家の手前にある広い駐車場まで来るとそこは空が開けていて、なんとなく見上げれば銀色の小さな点が遥か上空をゆっくり横切っている。飛行機のような識別灯を点滅させているでもなく、見たことはないけれどUFOみたいに忙しなくあり得ない動きをしてもいなかった。もちろん星よりも遥かに速く動く銀色の光。
「あれ、人工衛星じゃない?」ぼくは指を差した。
「・・・・・・」
「見える?」
「真っ直ぐに飛ぶんだね」あさみも見つけられたようだ。
「直線て結局は大きな曲線の一部分なだけらしいよ」ぼくは昔何かの本で読んだことがある誰かの詩を思い出した。
あさみは真っ直ぐ飛ぶ光に手を振った。そのとき初めて思った・・・・・・155cmの男と150cmの女の視界の差は180cmの男と175cmの女の視界の差と同じだし、何光年も離れた星じゃなくても、たとえば100㎞上空の人工衛星からしてみても、地上にいる155cmと150cmのカップルの頭までの距離と180cmと175cmのカップルの頭までの距離は誤差どころじゃなくジャスト以外のなにものでもなかろ?

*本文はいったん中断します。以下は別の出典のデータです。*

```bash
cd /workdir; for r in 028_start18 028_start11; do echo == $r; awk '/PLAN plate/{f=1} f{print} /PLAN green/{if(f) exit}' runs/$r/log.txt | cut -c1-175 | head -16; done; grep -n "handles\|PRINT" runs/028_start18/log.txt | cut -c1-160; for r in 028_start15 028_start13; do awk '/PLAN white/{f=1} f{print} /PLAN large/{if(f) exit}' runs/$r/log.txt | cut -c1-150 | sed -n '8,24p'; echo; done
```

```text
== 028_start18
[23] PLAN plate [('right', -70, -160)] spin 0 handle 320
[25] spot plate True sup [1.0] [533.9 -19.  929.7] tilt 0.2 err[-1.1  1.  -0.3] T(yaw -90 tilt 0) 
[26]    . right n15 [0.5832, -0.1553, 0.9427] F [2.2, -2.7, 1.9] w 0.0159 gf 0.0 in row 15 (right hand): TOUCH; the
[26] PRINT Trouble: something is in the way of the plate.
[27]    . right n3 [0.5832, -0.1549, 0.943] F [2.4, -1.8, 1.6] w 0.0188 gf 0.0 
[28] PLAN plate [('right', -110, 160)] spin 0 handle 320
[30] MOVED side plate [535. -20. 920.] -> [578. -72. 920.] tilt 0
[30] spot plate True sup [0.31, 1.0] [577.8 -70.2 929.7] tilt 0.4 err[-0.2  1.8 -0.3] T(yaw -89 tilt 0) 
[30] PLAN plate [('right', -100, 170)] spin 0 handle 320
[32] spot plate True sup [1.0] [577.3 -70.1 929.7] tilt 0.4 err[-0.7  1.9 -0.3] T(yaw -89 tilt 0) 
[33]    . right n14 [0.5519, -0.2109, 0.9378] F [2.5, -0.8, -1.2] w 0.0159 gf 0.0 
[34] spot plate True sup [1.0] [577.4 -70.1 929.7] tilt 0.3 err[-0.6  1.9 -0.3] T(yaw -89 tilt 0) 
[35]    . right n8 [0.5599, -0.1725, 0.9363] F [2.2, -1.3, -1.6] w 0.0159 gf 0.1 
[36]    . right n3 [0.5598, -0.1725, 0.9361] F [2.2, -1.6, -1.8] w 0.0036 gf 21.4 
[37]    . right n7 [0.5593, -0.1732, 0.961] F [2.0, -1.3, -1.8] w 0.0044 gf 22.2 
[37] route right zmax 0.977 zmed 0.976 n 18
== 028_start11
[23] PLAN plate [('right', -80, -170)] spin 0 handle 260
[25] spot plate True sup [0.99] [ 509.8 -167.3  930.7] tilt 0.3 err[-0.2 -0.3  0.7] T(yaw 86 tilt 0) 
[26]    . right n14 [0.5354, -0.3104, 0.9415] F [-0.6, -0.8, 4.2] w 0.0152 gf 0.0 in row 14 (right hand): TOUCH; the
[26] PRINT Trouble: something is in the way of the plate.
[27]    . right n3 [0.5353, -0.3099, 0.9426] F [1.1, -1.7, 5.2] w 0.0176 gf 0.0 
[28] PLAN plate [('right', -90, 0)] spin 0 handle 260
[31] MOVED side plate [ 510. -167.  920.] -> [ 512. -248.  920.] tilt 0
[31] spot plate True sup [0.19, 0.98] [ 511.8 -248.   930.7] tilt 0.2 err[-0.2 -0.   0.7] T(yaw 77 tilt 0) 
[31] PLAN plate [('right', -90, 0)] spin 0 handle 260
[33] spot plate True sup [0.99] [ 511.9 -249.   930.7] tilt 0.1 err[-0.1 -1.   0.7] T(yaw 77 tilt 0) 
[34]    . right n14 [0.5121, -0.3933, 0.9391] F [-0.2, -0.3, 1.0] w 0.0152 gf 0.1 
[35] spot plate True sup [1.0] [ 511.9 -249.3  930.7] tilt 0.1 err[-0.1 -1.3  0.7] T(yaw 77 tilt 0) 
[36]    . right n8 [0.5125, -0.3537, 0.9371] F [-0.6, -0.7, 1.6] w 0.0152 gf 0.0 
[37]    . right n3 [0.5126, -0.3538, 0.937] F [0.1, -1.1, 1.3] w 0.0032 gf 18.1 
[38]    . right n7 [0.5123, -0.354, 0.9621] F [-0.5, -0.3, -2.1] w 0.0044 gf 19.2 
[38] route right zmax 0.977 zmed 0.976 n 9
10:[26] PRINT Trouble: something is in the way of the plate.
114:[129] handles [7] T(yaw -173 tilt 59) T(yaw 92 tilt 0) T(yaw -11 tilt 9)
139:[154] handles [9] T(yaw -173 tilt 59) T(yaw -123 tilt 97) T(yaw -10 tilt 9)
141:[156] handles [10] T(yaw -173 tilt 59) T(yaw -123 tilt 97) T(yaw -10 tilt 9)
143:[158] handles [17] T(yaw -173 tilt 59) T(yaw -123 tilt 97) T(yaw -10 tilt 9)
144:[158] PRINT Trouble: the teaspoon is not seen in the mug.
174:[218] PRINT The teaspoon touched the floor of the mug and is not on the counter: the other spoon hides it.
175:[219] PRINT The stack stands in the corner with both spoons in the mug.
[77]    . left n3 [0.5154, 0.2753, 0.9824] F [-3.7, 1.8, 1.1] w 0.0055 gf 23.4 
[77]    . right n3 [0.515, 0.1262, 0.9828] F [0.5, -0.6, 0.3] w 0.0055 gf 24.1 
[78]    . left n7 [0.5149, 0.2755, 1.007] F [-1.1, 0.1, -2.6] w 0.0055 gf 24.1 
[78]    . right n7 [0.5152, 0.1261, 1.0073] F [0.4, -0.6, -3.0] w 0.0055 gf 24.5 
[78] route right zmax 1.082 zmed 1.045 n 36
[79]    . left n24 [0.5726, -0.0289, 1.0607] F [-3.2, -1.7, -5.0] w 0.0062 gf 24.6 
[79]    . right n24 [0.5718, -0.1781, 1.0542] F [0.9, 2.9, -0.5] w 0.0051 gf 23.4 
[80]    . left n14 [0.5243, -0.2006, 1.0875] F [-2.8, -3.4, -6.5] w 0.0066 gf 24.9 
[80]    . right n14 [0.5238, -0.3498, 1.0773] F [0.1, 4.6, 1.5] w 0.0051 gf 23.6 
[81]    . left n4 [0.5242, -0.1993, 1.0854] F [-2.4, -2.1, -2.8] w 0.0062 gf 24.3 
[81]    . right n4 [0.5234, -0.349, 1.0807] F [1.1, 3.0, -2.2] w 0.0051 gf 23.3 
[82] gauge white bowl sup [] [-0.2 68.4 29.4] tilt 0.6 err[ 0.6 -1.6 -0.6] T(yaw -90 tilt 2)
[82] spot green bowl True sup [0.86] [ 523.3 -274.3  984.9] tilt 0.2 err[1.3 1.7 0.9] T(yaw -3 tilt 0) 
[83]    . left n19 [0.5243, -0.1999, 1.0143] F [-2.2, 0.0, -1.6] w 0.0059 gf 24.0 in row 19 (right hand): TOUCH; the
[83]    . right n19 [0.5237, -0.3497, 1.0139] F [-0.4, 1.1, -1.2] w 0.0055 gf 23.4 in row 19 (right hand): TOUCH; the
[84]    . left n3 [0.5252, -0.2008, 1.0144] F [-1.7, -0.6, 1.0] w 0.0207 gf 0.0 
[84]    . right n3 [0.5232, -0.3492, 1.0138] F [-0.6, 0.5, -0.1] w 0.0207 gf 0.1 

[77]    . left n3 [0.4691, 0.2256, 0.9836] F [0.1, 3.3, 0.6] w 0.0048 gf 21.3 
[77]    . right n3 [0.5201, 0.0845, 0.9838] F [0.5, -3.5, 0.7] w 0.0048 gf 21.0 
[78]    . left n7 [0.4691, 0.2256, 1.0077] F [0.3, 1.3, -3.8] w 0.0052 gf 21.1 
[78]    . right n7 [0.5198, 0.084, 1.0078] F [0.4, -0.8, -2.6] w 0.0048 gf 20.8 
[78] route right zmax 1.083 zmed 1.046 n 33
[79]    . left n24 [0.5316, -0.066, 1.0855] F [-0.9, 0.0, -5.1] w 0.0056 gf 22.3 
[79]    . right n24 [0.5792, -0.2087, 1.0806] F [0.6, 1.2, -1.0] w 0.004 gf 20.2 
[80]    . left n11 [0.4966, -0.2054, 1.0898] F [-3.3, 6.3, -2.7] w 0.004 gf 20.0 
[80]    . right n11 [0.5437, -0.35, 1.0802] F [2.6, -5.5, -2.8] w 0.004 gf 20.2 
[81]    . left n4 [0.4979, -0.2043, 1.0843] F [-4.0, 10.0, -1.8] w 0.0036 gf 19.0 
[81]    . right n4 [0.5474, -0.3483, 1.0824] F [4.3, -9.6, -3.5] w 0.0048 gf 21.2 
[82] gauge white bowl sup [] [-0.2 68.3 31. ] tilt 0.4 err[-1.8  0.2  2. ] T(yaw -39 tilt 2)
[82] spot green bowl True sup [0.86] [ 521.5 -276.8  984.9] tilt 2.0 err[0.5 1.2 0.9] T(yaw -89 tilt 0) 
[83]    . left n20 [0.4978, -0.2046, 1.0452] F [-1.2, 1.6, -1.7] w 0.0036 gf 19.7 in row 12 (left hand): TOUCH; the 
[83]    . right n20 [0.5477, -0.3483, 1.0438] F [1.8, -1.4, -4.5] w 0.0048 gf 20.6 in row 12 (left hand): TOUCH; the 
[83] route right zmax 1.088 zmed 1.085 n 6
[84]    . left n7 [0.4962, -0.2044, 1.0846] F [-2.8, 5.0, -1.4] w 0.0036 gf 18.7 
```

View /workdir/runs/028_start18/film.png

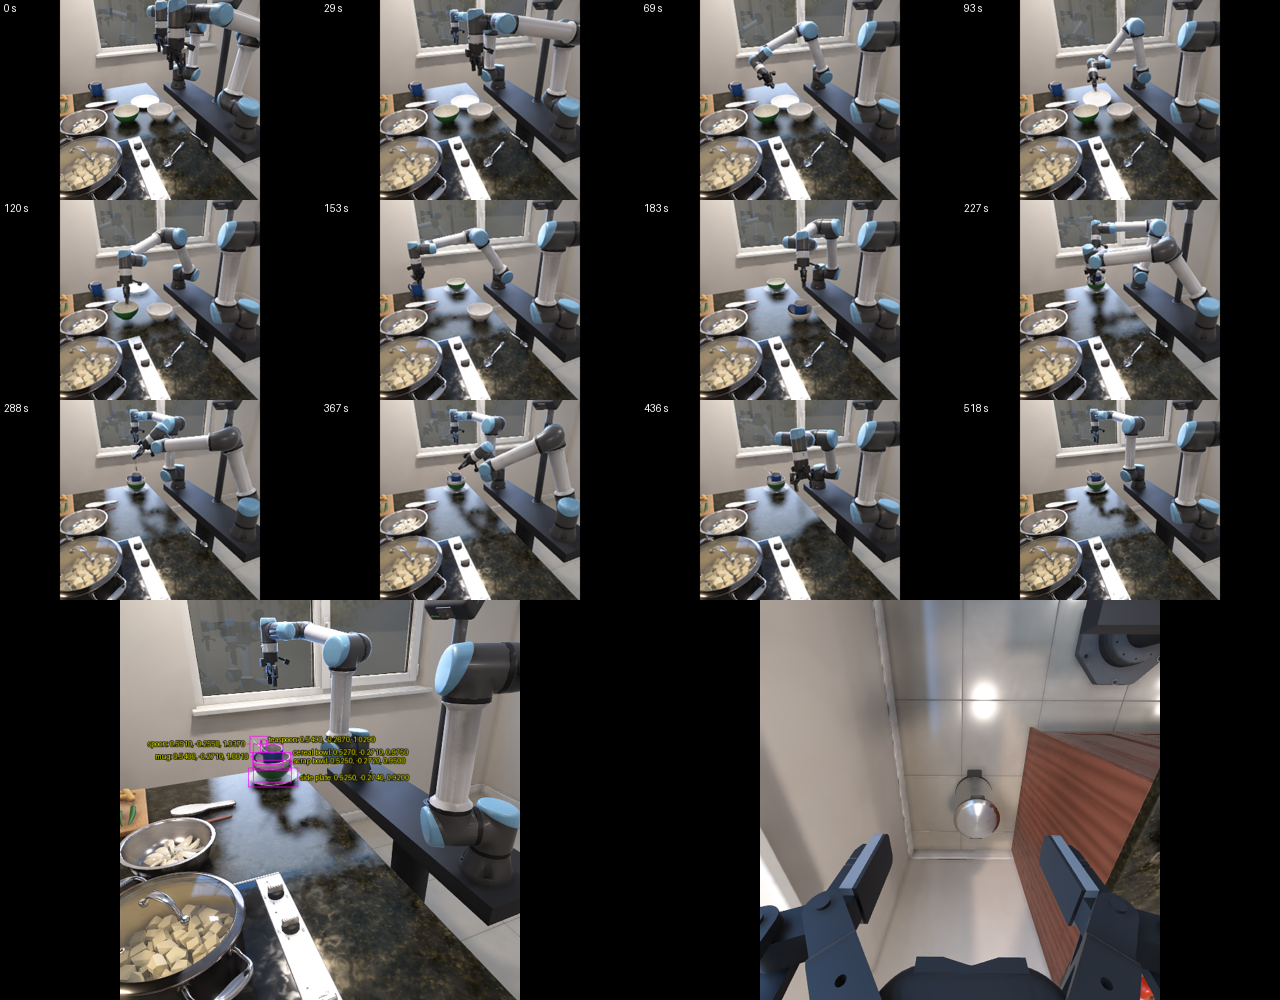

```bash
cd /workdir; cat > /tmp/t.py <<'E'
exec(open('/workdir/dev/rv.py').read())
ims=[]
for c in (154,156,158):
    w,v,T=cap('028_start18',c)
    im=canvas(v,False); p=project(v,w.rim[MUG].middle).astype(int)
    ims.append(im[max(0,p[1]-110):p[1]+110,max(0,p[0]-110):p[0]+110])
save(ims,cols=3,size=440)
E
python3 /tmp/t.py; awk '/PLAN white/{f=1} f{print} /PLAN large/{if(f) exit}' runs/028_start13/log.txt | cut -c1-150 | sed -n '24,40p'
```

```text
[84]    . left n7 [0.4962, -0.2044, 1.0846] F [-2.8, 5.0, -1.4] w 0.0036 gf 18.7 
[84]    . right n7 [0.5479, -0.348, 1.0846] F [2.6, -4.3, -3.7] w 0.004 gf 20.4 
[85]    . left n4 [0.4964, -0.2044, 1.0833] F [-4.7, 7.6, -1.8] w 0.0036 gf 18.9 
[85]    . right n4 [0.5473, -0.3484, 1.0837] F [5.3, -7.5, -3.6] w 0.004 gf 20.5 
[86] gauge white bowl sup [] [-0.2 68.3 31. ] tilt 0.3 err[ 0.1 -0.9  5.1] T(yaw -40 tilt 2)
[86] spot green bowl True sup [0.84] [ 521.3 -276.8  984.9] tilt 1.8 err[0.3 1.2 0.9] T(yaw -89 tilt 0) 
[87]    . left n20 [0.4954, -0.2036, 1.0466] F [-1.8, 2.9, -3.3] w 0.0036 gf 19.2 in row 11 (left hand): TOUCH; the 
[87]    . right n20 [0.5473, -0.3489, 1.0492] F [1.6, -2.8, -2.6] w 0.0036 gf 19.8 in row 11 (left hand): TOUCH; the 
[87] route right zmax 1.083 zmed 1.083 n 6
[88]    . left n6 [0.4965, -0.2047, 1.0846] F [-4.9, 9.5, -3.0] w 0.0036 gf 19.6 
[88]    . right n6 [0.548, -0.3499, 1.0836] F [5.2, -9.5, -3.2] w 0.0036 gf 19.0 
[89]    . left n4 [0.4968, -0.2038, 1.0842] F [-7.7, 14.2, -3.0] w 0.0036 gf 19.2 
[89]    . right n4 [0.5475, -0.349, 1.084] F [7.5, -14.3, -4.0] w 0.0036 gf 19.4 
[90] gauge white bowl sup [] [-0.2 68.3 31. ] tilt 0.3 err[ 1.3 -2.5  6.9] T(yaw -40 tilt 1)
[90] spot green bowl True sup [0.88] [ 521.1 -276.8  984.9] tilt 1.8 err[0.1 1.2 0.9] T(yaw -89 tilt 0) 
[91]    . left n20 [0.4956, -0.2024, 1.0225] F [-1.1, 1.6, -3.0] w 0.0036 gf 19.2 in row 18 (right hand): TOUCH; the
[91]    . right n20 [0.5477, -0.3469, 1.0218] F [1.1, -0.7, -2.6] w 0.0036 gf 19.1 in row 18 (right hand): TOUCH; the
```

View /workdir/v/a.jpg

立ち止った期を逃すまいとキスしようとしたら、アロアナのような受け口は不意を突かれながらも秒で逃げた。やるせない気持ちと笑いたい気持ちが半々だったけれど、部屋のドアを開ける前に、避けるための反射神経に長けているアロアナは水面に出て呼吸するような、あるいはとても小さなまるで気泡のようなキスをしてきた。ぼくたちはドアの前で気恥ずかしくて、どこか新鮮な気分で向き合ったまま、二人の帰宅を察知しているぱつが、甘える声で今夜もママに呼び掛けているのを聞いた。